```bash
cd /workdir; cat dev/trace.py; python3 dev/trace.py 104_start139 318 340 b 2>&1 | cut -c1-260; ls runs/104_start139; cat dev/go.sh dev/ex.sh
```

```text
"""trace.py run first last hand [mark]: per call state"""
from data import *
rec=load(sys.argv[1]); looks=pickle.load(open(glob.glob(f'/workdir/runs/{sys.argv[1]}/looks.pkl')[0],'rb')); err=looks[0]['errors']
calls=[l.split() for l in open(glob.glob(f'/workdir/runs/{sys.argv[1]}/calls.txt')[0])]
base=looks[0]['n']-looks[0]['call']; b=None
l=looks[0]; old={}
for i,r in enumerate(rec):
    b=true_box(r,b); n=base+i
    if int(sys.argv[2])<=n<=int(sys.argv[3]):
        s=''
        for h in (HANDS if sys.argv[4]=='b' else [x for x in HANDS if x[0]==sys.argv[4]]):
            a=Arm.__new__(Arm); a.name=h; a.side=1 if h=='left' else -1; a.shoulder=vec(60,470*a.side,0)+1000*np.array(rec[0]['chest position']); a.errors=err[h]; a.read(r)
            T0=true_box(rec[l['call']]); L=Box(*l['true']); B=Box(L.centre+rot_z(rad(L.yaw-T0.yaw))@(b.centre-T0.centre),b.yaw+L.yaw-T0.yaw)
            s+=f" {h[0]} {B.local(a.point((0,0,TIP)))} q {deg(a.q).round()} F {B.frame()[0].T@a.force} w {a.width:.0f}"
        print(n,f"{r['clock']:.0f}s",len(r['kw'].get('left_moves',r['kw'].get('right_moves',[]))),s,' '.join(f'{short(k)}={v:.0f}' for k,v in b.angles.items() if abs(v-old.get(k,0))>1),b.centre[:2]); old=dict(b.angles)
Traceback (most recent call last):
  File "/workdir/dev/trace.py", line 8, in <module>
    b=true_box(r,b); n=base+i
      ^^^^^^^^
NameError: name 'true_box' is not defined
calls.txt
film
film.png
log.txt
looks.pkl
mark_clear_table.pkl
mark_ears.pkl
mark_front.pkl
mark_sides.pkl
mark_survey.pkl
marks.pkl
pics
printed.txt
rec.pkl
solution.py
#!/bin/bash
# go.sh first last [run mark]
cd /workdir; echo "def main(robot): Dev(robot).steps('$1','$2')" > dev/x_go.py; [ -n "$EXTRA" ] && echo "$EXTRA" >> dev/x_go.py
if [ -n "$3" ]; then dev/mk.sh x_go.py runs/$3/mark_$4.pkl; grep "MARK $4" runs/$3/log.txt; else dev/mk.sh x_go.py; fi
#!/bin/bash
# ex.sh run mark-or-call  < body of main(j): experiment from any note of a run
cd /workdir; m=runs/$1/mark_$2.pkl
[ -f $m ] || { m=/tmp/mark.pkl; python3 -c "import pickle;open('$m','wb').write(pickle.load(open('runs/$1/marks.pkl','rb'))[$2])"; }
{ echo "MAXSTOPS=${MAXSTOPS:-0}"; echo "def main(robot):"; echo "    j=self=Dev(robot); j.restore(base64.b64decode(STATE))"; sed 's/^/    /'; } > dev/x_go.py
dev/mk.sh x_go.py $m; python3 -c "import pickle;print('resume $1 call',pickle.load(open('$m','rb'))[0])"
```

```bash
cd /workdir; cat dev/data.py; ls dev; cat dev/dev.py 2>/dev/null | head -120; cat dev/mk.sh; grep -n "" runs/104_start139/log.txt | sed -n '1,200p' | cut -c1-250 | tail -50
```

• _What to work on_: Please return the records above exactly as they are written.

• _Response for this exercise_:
```bash
cd /workdir; cat dev/trace.py; python3 dev/trace.py 104_start139 318 340 b 2>&1 | cut -c1-260; ls runs/104_start139; cat dev/go.sh dev/ex.sh
```

```text
"""trace.py run first last hand [mark]: per call state"""
from data import *
rec=load(sys.argv[1]); looks=pickle.load(open(glob.glob(f'/workdir/runs/{sys.argv[1]}/looks.pkl')[0],'rb')); err=looks[0]['errors']
calls=[l.split() for l in open(glob.glob(f'/workdir/runs/{sys.argv[1]}/calls.txt')[0])]
base=looks[0]['n']-looks[0]['call']; b=None
l=looks[0]; old={}
for i,r in enumerate(rec):
    b=true_box(r,b); n=base+i
    if int(sys.argv[2])<=n<=int(sys.argv[3]):
        s=''
        for h in (HANDS if sys.argv[4]=='b' else [x for x in HANDS if x[0]==sys.argv[4]]):
            a=Arm.__new__(Arm); a.name=h; a.side=1 if h=='left' else -1; a.shoulder=vec(60,470*a.side,0)+1000*np.array(rec[0]['chest position']); a.errors=err[h]; a.read(r)
            T0=true_box(rec[l['call']]); L=Box(*l['true']); B=Box(L.centre+rot_z(rad(L.yaw-T0.yaw))@(b.centre-T0.centre),b.yaw+L.yaw-T0.yaw)
            s+=f" {h[0]} {B.local(a.point((0,0,TIP)))} q {deg(a.q).round()} F {B.frame()[0].T@a.force} w {a.width:.0f}"
        print(n,f"{r['clock']:.0f}s",len(r['kw'].get('left_moves',r['kw'].get('right_moves',[]))),s,' '.join(f'{short(k)}={v:.0f}' for k,v in b.angles.items() if abs(v-old.get(k,0))>1),b.centre[:2]); old=dict(b.angles)
Traceback (most recent call last):
  File "/workdir/dev/trace.py", line 8, in <module>
    b=true_box(r,b); n=base+i
      ^^^^^^^^
NameError: name 'true_box' is not defined
calls.txt
film
film.png
log.txt
looks.pkl
mark_clear_table.pkl
mark_ears.pkl
mark_front.pkl
mark_sides.pkl
mark_survey.pkl
marks.pkl
pics
printed.txt
rec.pkl
solution.py
#!/bin/bash
# go.sh first last [run mark]
cd /workdir; echo "def main(robot): Dev(robot).steps('$1','$2')" > dev/x_go.py; [ -n "$EXTRA" ] && echo "$EXTRA" >> dev/x_go.py
if [ -n "$3" ]; then dev/mk.sh x_go.py runs/$3/mark_$4.pkl; grep "MARK $4" runs/$3/log.txt; else dev/mk.sh x_go.py; fi
#!/bin/bash
# ex.sh run mark-or-call  < body of main(j): experiment from any note of a run
cd /workdir; m=runs/$1/mark_$2.pkl
[ -f $m ] || { m=/tmp/mark.pkl; python3 -c "import pickle;open('$m','wb').write(pickle.load(open('runs/$1/marks.pkl','rb'))[$2])"; }
{ echo "MAXSTOPS=${MAXSTOPS:-0}"; echo "def main(robot):"; echo "    j=self=Dev(robot); j.restore(base64.b64decode(STATE))"; sed 's/^/    /'; } > dev/x_go.py
dev/mk.sh x_go.py $m; python3 -c "import pickle;print('resume $1 call',pickle.load(open('$m','rb'))[0])"
```

```bash
cd /workdir; cat dev/data.py; ls dev; cat dev/dev.py 2>/dev/null | head -120; cat dev/mk.sh; grep -n "" runs/104_start139/log.txt | sed -n '1,200p' | cut -c1-250 | tail -50
```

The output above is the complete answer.